Political uncertainty and a lack of economic impetus are key negatives for any rally in the euro. It lacked conviction throughout Q3, even as vaccines were administered far more quickly than in other major economies. A lack of decisiveness over the course of the third quarter doesn’t bode well for the fourth quarter.
What does all this mean for the outlook for FX markets?
EUR/USD – The euro against the US dollar is a harder call. Yes, the euro has struggled towards the end of the third quarter, but not to the extent that the pound has.
Additionally, the economic challenges facing Europe appear to be less severe. Whilst that is likely to mean the European Central Bank will be the last of the big three Western central banks to tighten monetary policy, we could see the euro become more attractive, purely because it faces fewer political or fiscal challenges versus the US dollar.
The euro could therefore hold up better against the dollar than sterling does, but in a more challenging risk appetite environment there remains a downside risk. The range for EUR-USD in Q3 was less than 3 cents, with tests above $1.19 few and far between. For the fourth quarter, risks of a break down to $1.14 are greater than the chances of a renewed push to $1.20.
GBP/USD - For the pound vs US dollar, finishing the quarter at the bottom of its recent ranges bodes badly for Q4. Indeed, fresh eight-month lows were observed in the final days of Q3. Less than 5 cents covered the quarterly range for Q3, and GBP-USD hasn’t moved more than 8 cents all year. The trials and tribulations of repeated failures to break above $1.40 suggests the markets are exhausted regarding dollar weakness or sterling strength. That $1.40 area is likely to continue to provide stiff resistance to any rallies in GBP-USD, whereas breaks beneath $1.3550 on a sustained basis open the dollar to $1.31, or even $1.27. Any new regional or national lockdowns in the UK risk blowing up the economic recovery, more so than restrictions returning to the United States would undermine its economy.

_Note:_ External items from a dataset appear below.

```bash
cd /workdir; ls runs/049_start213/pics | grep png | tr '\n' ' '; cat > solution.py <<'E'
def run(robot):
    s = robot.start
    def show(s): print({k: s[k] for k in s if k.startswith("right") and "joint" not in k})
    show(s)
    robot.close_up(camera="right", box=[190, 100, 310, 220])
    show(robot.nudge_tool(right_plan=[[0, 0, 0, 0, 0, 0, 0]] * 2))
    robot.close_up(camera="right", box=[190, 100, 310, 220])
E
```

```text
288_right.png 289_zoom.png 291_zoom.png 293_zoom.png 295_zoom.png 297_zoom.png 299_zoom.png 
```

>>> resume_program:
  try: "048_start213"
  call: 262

Is Q4 when the pound capitulates to selling pressure, having finally given up the struggle to make further multi-year highs?
GBP/EUR – Where next for the pound against the euro? Perhaps we’ll see more tight range trading into the year end, after the range in Q3 was only 3 cents between the high and the low.
There is no vaccine bounce for the pound anymore (with vaccinations in Europe having generally caught up), the markets are sceptical about the UK's growth prospects, although still more pessimistic about those in the Eurozone, and any monetary policy changes might be prompted not by strength of recovery but by inflation risks. This last factor could prove to be compelling in terms of the downside risks to the pound.
For the fourth quarter then, the pound has to face the risk that inflation factors prove more permanent than temporary, a questionable budget strategy from the UK government (tax rises now could choke off the rebound), and threats of renewed lockdowns and restrictions piling on the pressure to the recovery, particularly in retail, retail services and hospitality.
The fear is that the UK is likely to be disadvantaged and the pound could test the downside against the euro towards €1.14 or below.
What is clear is that none of these three major currencies looks particularly appealing, and it may be the case that the one that benefits only does so because the other options are even less attractive. Perhaps that is the strongest suit for the US dollar in that it has fewer obstacles facing its economy than the pound or euro, for now at least.